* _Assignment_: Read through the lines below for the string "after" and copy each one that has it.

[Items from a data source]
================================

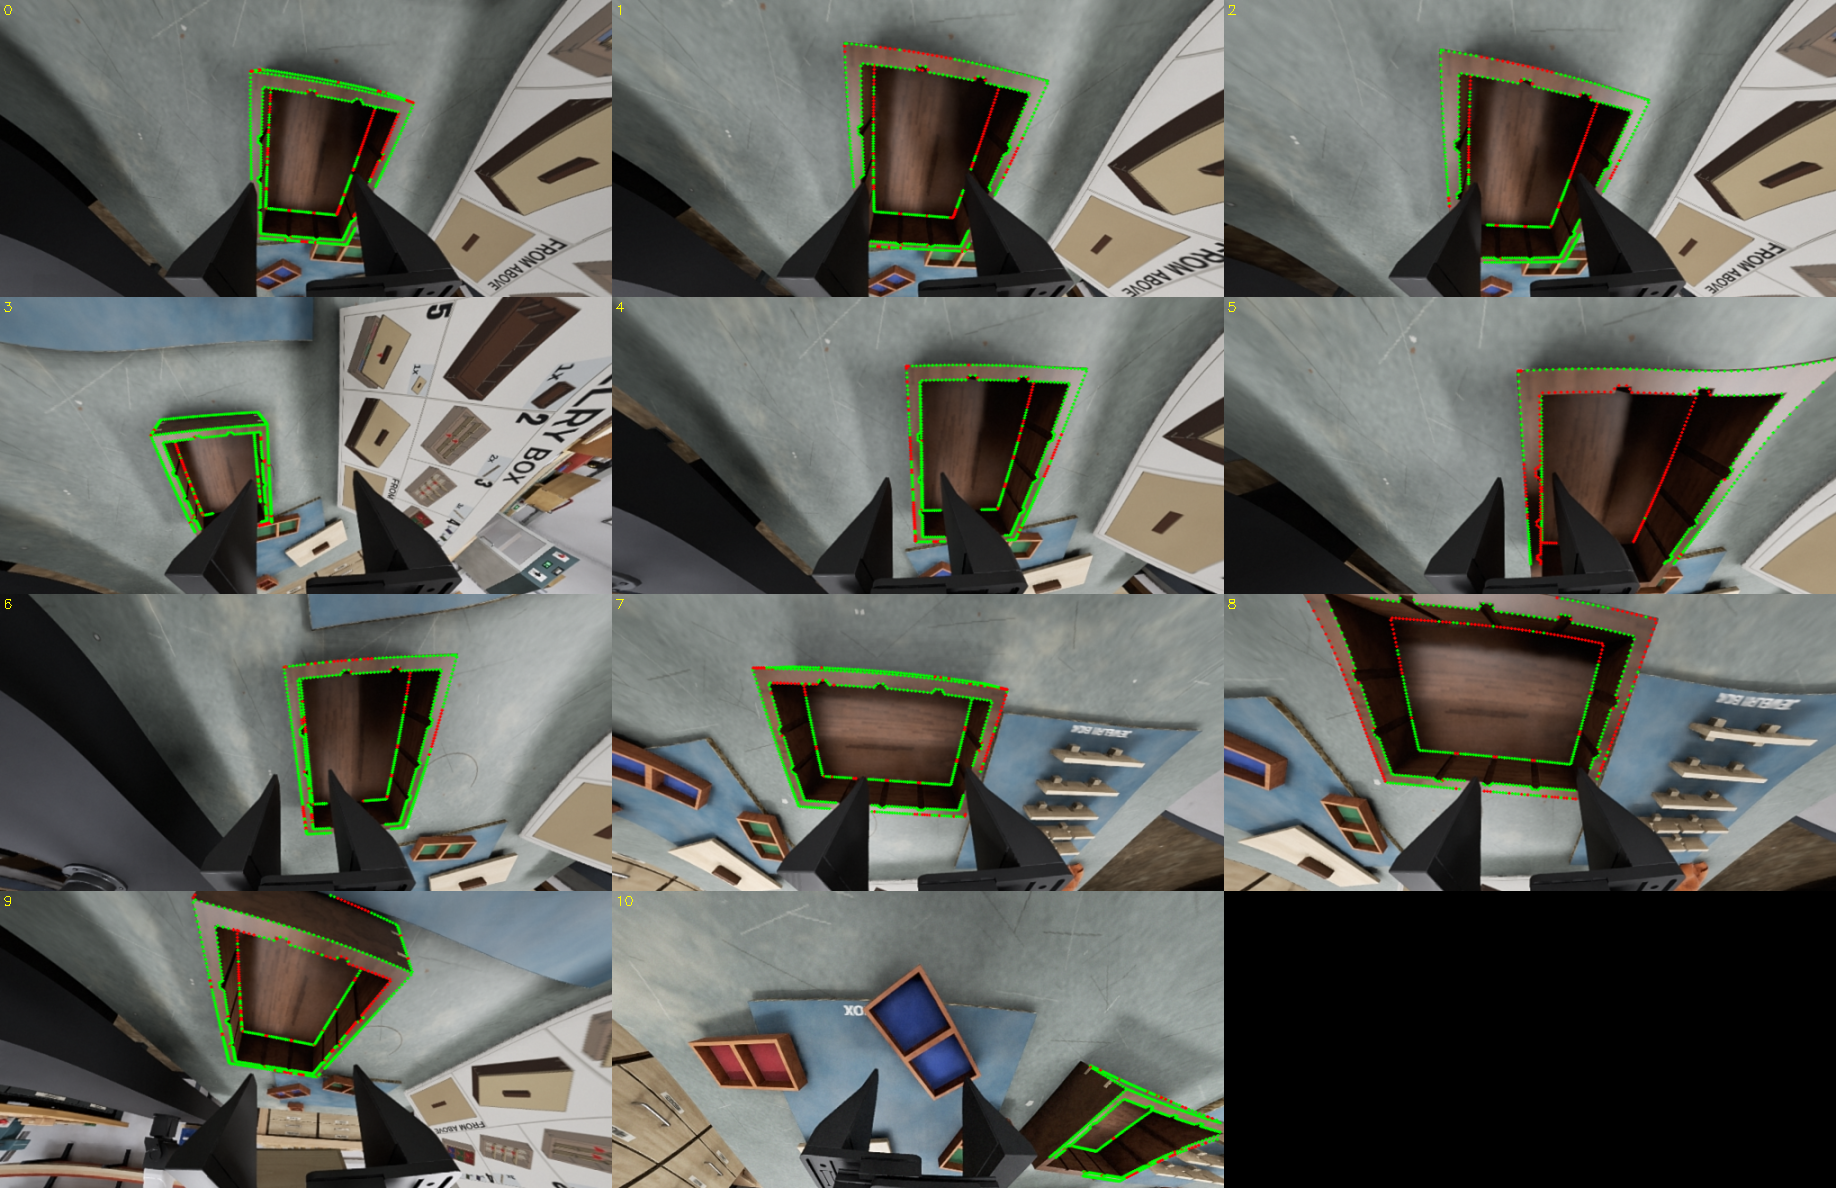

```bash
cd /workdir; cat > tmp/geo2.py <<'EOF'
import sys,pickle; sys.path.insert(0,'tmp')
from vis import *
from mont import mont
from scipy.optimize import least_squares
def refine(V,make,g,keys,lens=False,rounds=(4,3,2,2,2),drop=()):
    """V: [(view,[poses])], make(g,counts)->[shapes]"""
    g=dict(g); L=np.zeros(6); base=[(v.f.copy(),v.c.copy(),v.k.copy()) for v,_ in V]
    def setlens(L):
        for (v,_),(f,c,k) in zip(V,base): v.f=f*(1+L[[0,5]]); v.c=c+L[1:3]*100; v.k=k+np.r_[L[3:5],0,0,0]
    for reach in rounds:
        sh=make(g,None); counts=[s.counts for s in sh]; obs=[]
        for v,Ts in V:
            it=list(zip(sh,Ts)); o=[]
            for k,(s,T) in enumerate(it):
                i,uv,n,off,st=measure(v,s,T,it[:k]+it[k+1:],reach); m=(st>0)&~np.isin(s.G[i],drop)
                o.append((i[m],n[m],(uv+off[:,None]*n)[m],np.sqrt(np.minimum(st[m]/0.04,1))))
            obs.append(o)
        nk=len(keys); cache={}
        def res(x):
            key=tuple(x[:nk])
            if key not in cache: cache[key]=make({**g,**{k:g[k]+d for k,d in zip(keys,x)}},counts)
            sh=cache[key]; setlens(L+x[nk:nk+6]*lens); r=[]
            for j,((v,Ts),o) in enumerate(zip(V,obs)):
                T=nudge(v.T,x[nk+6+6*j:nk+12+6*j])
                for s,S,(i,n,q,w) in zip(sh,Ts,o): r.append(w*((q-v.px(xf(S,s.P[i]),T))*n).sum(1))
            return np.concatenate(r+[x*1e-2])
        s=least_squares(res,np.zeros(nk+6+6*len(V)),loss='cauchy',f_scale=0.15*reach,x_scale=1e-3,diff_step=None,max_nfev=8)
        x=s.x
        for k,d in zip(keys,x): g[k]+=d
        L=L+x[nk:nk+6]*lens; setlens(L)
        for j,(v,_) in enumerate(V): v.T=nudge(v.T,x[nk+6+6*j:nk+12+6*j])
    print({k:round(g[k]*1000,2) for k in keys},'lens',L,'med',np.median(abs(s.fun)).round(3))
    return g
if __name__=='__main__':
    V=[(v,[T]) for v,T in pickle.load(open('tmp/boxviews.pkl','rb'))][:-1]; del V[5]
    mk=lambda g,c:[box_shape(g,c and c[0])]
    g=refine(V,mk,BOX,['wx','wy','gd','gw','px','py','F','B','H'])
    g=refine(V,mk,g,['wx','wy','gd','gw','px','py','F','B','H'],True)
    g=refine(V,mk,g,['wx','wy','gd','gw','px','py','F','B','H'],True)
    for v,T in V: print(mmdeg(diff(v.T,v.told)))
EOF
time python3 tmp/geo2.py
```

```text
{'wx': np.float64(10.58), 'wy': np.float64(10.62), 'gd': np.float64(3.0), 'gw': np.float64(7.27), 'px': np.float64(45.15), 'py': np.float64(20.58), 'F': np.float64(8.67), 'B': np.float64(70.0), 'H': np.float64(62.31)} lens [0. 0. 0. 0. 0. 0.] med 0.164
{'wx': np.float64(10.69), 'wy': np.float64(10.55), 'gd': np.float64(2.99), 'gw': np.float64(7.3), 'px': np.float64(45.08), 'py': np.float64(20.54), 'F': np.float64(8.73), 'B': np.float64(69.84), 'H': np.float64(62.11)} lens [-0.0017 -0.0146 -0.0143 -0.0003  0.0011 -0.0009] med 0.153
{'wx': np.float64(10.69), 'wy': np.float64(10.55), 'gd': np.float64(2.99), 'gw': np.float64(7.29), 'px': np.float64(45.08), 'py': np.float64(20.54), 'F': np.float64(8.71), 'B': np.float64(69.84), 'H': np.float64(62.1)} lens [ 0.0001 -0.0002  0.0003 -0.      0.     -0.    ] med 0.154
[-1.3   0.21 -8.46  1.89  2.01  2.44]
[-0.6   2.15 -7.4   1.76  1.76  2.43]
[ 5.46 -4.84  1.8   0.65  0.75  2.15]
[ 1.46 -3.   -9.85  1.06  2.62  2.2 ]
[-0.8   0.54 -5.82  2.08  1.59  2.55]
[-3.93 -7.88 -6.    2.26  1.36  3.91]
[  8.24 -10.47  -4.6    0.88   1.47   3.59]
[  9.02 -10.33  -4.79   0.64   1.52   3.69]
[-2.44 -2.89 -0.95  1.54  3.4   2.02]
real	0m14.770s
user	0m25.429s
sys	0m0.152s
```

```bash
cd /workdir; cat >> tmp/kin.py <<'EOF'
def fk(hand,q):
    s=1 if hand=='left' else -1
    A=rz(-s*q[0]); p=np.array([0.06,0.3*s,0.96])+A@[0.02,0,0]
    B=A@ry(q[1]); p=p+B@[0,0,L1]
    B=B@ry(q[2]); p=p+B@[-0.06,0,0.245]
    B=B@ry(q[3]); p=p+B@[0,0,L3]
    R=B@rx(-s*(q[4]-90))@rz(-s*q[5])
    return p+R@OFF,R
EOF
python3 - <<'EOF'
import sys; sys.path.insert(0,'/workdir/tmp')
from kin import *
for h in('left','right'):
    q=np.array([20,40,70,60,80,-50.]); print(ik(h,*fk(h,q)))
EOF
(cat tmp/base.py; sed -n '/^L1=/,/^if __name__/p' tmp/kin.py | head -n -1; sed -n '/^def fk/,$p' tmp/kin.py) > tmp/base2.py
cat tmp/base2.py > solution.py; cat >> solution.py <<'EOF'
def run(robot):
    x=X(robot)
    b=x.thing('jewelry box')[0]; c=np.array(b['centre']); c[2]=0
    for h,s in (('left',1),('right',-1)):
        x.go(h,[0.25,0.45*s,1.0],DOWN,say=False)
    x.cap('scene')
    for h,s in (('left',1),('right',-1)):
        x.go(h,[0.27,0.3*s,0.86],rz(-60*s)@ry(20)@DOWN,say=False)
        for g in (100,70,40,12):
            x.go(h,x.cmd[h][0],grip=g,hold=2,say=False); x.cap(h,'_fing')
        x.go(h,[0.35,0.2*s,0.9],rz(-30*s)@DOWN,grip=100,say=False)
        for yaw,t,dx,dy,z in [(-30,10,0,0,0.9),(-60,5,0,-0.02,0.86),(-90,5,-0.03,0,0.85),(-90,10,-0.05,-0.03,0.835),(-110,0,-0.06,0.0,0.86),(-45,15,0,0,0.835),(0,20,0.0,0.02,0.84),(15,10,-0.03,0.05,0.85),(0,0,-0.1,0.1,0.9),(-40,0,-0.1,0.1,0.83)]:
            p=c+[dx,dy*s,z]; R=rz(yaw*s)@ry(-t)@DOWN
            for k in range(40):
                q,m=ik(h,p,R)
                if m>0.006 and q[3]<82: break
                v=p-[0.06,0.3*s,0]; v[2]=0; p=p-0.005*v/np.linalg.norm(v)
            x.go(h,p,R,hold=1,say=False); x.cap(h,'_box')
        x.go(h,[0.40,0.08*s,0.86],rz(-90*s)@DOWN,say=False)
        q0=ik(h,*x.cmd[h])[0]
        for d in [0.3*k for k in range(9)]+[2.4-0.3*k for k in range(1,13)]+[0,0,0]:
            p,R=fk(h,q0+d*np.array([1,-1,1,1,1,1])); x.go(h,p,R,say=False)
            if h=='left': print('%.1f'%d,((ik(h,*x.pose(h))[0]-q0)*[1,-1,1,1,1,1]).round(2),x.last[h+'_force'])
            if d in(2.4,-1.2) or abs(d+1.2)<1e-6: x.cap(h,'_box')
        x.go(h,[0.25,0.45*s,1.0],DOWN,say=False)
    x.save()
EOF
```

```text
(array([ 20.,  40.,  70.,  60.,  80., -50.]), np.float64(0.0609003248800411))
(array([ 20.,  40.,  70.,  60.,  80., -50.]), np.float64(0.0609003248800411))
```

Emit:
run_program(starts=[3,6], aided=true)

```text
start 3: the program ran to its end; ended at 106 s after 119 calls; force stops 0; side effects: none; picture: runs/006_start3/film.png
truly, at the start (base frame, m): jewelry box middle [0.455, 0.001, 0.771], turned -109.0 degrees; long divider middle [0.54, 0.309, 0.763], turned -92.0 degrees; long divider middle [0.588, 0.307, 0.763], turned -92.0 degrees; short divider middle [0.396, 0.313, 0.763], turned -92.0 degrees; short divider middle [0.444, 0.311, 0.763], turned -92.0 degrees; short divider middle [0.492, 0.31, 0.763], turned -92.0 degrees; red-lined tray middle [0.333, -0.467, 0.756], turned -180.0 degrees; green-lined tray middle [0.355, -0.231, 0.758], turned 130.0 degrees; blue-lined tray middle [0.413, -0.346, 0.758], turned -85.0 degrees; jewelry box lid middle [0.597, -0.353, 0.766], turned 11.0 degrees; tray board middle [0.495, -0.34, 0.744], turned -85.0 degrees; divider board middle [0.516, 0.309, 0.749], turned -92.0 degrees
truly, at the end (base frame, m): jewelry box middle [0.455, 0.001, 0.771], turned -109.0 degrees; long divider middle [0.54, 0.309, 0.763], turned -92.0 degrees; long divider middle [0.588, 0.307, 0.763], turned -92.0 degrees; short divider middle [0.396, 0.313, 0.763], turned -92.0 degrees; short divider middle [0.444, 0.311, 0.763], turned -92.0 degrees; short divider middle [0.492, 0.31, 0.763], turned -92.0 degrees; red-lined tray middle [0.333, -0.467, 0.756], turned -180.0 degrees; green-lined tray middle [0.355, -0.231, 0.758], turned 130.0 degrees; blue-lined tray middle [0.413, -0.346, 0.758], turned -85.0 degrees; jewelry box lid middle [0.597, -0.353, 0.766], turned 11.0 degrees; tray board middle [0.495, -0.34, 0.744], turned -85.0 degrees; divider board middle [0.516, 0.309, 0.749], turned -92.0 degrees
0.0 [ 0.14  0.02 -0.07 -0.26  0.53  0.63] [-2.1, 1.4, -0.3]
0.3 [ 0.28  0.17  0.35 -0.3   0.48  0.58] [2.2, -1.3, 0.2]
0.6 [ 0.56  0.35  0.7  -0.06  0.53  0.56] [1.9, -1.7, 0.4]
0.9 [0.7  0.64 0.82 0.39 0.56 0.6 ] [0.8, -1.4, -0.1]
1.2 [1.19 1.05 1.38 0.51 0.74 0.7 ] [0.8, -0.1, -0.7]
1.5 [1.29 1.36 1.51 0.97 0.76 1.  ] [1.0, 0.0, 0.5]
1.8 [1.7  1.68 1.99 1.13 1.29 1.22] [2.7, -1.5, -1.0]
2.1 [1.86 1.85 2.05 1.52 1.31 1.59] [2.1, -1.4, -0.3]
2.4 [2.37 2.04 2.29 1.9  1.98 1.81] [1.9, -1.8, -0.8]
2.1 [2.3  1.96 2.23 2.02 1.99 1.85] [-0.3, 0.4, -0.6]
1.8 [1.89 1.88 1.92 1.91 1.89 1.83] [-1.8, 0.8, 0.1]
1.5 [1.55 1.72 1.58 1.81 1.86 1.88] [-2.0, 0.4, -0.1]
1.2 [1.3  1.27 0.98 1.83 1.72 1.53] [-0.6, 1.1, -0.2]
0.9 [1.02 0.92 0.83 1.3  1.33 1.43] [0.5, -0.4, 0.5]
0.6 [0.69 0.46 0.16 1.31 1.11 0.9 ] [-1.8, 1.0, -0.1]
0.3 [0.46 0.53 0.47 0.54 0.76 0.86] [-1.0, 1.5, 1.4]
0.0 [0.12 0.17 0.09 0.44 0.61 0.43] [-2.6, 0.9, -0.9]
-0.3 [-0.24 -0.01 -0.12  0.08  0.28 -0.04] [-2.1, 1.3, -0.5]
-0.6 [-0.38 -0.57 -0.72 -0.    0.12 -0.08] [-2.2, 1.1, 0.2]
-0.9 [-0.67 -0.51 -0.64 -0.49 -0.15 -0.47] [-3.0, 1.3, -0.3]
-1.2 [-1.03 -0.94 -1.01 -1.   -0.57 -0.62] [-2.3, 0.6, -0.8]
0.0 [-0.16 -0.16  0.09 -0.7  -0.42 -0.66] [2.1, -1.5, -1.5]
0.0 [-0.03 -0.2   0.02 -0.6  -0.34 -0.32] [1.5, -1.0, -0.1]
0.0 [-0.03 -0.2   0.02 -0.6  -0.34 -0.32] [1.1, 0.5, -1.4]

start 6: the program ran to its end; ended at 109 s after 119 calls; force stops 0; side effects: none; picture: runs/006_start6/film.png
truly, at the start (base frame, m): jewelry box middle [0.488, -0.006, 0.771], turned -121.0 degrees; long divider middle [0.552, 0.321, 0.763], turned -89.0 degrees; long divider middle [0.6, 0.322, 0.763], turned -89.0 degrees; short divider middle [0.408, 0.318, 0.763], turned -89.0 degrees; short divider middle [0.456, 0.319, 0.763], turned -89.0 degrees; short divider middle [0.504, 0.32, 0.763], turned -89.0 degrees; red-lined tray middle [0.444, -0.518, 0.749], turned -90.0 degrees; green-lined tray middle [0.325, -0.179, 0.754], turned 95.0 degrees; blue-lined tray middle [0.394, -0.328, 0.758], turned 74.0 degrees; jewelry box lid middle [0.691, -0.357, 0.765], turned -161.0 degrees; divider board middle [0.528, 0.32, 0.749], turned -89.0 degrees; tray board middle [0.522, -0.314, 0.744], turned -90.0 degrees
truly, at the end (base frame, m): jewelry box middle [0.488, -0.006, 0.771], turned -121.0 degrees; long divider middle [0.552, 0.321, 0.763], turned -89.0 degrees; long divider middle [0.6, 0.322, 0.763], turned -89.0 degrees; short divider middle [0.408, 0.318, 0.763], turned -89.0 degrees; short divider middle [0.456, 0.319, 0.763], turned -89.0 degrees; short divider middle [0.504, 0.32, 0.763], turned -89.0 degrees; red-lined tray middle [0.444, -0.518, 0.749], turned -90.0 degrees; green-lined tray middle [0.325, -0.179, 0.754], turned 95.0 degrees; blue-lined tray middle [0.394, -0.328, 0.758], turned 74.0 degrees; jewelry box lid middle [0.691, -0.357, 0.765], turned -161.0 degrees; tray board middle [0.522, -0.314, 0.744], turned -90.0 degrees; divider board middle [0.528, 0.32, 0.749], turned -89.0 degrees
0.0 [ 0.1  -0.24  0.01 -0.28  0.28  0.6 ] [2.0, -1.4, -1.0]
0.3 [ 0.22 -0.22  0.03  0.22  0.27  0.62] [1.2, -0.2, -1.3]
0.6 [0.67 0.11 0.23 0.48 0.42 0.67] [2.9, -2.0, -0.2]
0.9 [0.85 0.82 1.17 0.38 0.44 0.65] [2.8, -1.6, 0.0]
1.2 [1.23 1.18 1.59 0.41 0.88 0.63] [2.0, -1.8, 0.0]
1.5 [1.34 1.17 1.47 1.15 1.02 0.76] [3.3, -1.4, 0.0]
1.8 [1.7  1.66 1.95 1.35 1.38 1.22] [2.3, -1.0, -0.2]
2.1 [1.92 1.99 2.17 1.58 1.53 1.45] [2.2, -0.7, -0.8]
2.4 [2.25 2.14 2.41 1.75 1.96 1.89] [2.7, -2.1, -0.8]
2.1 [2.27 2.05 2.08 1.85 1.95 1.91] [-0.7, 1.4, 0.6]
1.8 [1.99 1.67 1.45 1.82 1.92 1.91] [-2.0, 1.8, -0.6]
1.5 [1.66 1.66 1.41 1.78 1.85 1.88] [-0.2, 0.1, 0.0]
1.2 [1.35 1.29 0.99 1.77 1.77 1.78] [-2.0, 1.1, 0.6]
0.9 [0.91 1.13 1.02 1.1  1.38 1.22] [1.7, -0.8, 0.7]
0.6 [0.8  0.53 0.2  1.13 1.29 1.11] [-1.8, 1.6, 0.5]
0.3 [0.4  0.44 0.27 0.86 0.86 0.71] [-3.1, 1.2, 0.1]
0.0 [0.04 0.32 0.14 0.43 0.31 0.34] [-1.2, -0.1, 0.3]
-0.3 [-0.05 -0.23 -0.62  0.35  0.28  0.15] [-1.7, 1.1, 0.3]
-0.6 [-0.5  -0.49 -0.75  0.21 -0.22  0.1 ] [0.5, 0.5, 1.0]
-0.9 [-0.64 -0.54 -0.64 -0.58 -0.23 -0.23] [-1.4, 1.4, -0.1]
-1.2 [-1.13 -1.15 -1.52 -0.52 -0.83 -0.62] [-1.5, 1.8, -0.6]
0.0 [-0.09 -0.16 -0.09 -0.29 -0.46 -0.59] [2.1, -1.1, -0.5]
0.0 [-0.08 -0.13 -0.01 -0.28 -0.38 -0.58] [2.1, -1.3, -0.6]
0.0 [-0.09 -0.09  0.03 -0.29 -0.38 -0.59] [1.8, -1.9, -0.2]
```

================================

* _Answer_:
start 3: the program ran to its end; ended at 106 s after 119 calls; force stops 0; side effects: none; picture: runs/006_start3/film.png
start 6: the program ran to its end; ended at 109 s after 119 calls; force stops 0; side effects: none; picture: runs/006_start6/film.png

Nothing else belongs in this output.